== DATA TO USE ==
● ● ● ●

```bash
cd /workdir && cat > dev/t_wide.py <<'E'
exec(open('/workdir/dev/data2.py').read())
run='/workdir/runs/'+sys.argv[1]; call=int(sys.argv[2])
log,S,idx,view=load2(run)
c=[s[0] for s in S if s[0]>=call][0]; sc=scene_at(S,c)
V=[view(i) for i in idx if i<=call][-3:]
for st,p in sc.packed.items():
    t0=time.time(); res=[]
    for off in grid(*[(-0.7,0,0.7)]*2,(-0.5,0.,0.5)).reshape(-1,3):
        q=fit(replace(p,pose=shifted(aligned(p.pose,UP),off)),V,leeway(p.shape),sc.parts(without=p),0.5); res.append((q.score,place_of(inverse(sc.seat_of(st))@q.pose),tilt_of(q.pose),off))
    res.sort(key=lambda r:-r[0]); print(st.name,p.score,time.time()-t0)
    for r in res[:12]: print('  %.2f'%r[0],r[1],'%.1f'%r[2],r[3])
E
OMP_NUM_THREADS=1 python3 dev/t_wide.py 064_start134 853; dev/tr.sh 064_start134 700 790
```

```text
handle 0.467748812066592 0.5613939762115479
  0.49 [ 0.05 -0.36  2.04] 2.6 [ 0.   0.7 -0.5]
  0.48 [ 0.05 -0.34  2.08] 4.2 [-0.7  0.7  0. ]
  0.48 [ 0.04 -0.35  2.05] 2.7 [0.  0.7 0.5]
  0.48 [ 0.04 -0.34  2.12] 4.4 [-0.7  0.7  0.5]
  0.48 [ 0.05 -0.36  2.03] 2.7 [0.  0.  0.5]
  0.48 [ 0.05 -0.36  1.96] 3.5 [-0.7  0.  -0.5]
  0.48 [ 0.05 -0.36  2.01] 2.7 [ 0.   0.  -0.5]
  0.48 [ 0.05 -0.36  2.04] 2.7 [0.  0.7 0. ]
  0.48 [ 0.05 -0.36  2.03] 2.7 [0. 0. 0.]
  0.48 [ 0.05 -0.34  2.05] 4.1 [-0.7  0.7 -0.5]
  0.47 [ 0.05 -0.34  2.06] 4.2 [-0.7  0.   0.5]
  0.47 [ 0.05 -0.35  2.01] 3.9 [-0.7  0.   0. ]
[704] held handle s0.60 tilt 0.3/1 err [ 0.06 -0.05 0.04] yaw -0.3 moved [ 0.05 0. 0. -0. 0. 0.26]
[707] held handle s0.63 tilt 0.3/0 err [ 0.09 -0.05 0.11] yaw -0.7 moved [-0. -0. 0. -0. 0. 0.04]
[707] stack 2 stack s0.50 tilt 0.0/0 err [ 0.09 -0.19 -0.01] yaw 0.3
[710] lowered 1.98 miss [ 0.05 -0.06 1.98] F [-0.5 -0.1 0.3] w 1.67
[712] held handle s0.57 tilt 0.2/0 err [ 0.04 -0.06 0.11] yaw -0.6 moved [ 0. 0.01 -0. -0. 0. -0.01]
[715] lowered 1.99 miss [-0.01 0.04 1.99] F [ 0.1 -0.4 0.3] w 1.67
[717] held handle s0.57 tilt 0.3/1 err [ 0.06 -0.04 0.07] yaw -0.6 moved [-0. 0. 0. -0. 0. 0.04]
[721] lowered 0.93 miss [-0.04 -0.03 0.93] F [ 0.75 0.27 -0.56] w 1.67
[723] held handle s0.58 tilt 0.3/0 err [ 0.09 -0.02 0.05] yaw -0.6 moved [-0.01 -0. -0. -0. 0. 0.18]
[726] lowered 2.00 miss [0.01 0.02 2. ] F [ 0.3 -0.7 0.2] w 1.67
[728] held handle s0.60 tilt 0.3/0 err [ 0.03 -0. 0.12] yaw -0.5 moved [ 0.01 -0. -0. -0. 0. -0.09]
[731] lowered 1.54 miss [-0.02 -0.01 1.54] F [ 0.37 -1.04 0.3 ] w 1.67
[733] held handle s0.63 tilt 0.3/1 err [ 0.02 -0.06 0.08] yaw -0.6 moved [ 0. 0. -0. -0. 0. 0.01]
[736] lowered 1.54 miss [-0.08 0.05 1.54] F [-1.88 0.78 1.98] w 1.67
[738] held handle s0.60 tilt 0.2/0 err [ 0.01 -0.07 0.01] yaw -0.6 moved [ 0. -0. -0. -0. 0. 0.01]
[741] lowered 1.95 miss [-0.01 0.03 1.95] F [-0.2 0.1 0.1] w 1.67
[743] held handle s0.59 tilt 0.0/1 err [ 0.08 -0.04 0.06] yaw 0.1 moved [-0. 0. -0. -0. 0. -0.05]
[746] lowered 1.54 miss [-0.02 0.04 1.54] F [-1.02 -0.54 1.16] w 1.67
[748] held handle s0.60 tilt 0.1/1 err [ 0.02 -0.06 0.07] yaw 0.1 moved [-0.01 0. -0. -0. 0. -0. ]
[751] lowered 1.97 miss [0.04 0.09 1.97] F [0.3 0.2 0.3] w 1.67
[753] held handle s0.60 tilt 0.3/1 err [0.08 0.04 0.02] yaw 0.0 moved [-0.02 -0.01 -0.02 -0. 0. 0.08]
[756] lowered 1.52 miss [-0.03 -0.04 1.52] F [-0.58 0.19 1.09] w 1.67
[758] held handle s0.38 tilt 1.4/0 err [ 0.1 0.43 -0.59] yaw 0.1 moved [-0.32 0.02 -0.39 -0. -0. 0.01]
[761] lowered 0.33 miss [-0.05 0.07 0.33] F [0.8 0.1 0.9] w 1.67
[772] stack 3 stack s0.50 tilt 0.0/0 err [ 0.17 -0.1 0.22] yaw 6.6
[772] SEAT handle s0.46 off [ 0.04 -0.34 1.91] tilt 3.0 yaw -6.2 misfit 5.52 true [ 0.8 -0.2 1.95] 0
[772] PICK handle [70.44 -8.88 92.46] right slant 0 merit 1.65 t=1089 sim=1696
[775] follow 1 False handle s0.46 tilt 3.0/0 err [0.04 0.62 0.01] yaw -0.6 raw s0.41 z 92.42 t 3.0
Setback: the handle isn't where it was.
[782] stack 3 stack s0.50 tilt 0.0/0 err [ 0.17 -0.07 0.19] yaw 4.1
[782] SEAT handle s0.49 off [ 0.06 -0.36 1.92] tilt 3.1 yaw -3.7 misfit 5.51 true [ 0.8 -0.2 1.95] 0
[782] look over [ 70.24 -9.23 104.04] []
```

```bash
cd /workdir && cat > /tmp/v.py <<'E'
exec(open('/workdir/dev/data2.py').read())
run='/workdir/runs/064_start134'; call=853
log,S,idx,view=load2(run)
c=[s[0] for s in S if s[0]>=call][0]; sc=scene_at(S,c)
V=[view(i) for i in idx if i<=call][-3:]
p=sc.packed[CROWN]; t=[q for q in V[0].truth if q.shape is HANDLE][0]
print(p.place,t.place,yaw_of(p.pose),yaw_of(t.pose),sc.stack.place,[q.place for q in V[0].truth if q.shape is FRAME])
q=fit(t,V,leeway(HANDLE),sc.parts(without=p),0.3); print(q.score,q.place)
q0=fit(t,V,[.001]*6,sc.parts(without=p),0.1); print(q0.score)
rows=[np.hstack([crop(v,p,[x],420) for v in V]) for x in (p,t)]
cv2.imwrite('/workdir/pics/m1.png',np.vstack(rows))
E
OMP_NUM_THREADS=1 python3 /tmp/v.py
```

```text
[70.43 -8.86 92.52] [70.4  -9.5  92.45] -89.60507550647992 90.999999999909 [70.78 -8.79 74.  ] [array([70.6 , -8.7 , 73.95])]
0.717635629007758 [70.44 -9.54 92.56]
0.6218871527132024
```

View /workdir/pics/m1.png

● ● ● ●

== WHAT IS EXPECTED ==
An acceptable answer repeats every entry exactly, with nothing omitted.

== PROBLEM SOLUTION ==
```bash
cd /workdir && cat > dev/t_wide.py <<'E'
exec(open('/workdir/dev/data2.py').read())
run='/workdir/runs/'+sys.argv[1]; call=int(sys.argv[2])
log,S,idx,view=load2(run)
c=[s[0] for s in S if s[0]>=call][0]; sc=scene_at(S,c)
V=[view(i) for i in idx if i<=call][-3:]
for st,p in sc.packed.items():
    t0=time.time(); res=[]
    for off in grid(*[(-0.7,0,0.7)]*2,(-0.5,0.,0.5)).reshape(-1,3):
        q=fit(replace(p,pose=shifted(aligned(p.pose,UP),off)),V,leeway(p.shape),sc.parts(without=p),0.5); res.append((q.score,place_of(inverse(sc.seat_of(st))@q.pose),tilt_of(q.pose),off))
    res.sort(key=lambda r:-r[0]); print(st.name,p.score,time.time()-t0)
    for r in res[:12]: print('  %.2f'%r[0],r[1],'%.1f'%r[2],r[3])
E
OMP_NUM_THREADS=1 python3 dev/t_wide.py 064_start134 853; dev/tr.sh 064_start134 700 790
```

```text
handle 0.467748812066592 0.5613939762115479
  0.49 [ 0.05 -0.36  2.04] 2.6 [ 0.   0.7 -0.5]
  0.48 [ 0.05 -0.34  2.08] 4.2 [-0.7  0.7  0. ]
  0.48 [ 0.04 -0.35  2.05] 2.7 [0.  0.7 0.5]
  0.48 [ 0.04 -0.34  2.12] 4.4 [-0.7  0.7  0.5]
  0.48 [ 0.05 -0.36  2.03] 2.7 [0.  0.  0.5]
  0.48 [ 0.05 -0.36  1.96] 3.5 [-0.7  0.  -0.5]
  0.48 [ 0.05 -0.36  2.01] 2.7 [ 0.   0.  -0.5]
  0.48 [ 0.05 -0.36  2.04] 2.7 [0.  0.7 0. ]
  0.48 [ 0.05 -0.36  2.03] 2.7 [0. 0. 0.]
  0.48 [ 0.05 -0.34  2.05] 4.1 [-0.7  0.7 -0.5]
  0.47 [ 0.05 -0.34  2.06] 4.2 [-0.7  0.   0.5]
  0.47 [ 0.05 -0.35  2.01] 3.9 [-0.7  0.   0. ]
[704] held handle s0.60 tilt 0.3/1 err [ 0.06 -0.05 0.04] yaw -0.3 moved [ 0.05 0. 0. -0. 0. 0.26]
[707] held handle s0.63 tilt 0.3/0 err [ 0.09 -0.05 0.11] yaw -0.7 moved [-0. -0. 0. -0. 0. 0.04]
[707] stack 2 stack s0.50 tilt 0.0/0 err [ 0.09 -0.19 -0.01] yaw 0.3
[710] lowered 1.98 miss [ 0.05 -0.06 1.98] F [-0.5 -0.1 0.3] w 1.67
[712] held handle s0.57 tilt 0.2/0 err [ 0.04 -0.06 0.11] yaw -0.6 moved [ 0. 0.01 -0. -0. 0. -0.01]
[715] lowered 1.99 miss [-0.01 0.04 1.99] F [ 0.1 -0.4 0.3] w 1.67
[717] held handle s0.57 tilt 0.3/1 err [ 0.06 -0.04 0.07] yaw -0.6 moved [-0. 0. 0. -0. 0. 0.04]
[721] lowered 0.93 miss [-0.04 -0.03 0.93] F [ 0.75 0.27 -0.56] w 1.67
[723] held handle s0.58 tilt 0.3/0 err [ 0.09 -0.02 0.05] yaw -0.6 moved [-0.01 -0. -0. -0. 0. 0.18]
[726] lowered 2.00 miss [0.01 0.02 2. ] F [ 0.3 -0.7 0.2] w 1.67
[728] held handle s0.60 tilt 0.3/0 err [ 0.03 -0. 0.12] yaw -0.5 moved [ 0.01 -0. -0. -0. 0. -0.09]
[731] lowered 1.54 miss [-0.02 -0.01 1.54] F [ 0.37 -1.04 0.3 ] w 1.67
[733] held handle s0.63 tilt 0.3/1 err [ 0.02 -0.06 0.08] yaw -0.6 moved [ 0. 0. -0. -0. 0. 0.01]
[736] lowered 1.54 miss [-0.08 0.05 1.54] F [-1.88 0.78 1.98] w 1.67
[738] held handle s0.60 tilt 0.2/0 err [ 0.01 -0.07 0.01] yaw -0.6 moved [ 0. -0. -0. -0. 0. 0.01]
[741] lowered 1.95 miss [-0.01 0.03 1.95] F [-0.2 0.1 0.1] w 1.67
[743] held handle s0.59 tilt 0.0/1 err [ 0.08 -0.04 0.06] yaw 0.1 moved [-0. 0. -0. -0. 0. -0.05]
[746] lowered 1.54 miss [-0.02 0.04 1.54] F [-1.02 -0.54 1.16] w 1.67
[748] held handle s0.60 tilt 0.1/1 err [ 0.02 -0.06 0.07] yaw 0.1 moved [-0.01 0. -0. -0. 0. -0. ]
[751] lowered 1.97 miss [0.04 0.09 1.97] F [0.3 0.2 0.3] w 1.67
[753] held handle s0.60 tilt 0.3/1 err [0.08 0.04 0.02] yaw 0.0 moved [-0.02 -0.01 -0.02 -0. 0. 0.08]
[756] lowered 1.52 miss [-0.03 -0.04 1.52] F [-0.58 0.19 1.09] w 1.67
[758] held handle s0.38 tilt 1.4/0 err [ 0.1 0.43 -0.59] yaw 0.1 moved [-0.32 0.02 -0.39 -0. -0. 0.01]
[761] lowered 0.33 miss [-0.05 0.07 0.33] F [0.8 0.1 0.9] w 1.67
[772] stack 3 stack s0.50 tilt 0.0/0 err [ 0.17 -0.1 0.22] yaw 6.6
[772] SEAT handle s0.46 off [ 0.04 -0.34 1.91] tilt 3.0 yaw -6.2 misfit 5.52 true [ 0.8 -0.2 1.95] 0
[772] PICK handle [70.44 -8.88 92.46] right slant 0 merit 1.65 t=1089 sim=1696
[775] follow 1 False handle s0.46 tilt 3.0/0 err [0.04 0.62 0.01] yaw -0.6 raw s0.41 z 92.42 t 3.0
Setback: the handle isn't where it was.
[782] stack 3 stack s0.50 tilt 0.0/0 err [ 0.17 -0.07 0.19] yaw 4.1
[782] SEAT handle s0.49 off [ 0.06 -0.36 1.92] tilt 3.1 yaw -3.7 misfit 5.51 true [ 0.8 -0.2 1.95] 0
[782] look over [ 70.24 -9.23 104.04] []
```

```bash
cd /workdir && cat > /tmp/v.py <<'E'
exec(open('/workdir/dev/data2.py').read())
run='/workdir/runs/064_start134'; call=853
log,S,idx,view=load2(run)
c=[s[0] for s in S if s[0]>=call][0]; sc=scene_at(S,c)
V=[view(i) for i in idx if i<=call][-3:]
p=sc.packed[CROWN]; t=[q for q in V[0].truth if q.shape is HANDLE][0]
print(p.place,t.place,yaw_of(p.pose),yaw_of(t.pose),sc.stack.place,[q.place for q in V[0].truth if q.shape is FRAME])
q=fit(t,V,leeway(HANDLE),sc.parts(without=p),0.3); print(q.score,q.place)
q0=fit(t,V,[.001]*6,sc.parts(without=p),0.1); print(q0.score)
rows=[np.hstack([crop(v,p,[x],420) for v in V]) for x in (p,t)]
cv2.imwrite('/workdir/pics/m1.png',np.vstack(rows))
E
OMP_NUM_THREADS=1 python3 /tmp/v.py
```

```text
[70.43 -8.86 92.52] [70.4  -9.5  92.45] -89.60507550647992 90.999999999909 [70.78 -8.79 74.  ] [array([70.6 , -8.7 , 73.95])]
0.717635629007758 [70.44 -9.54 92.56]
0.6218871527132024
```

View /workdir/pics/m1.png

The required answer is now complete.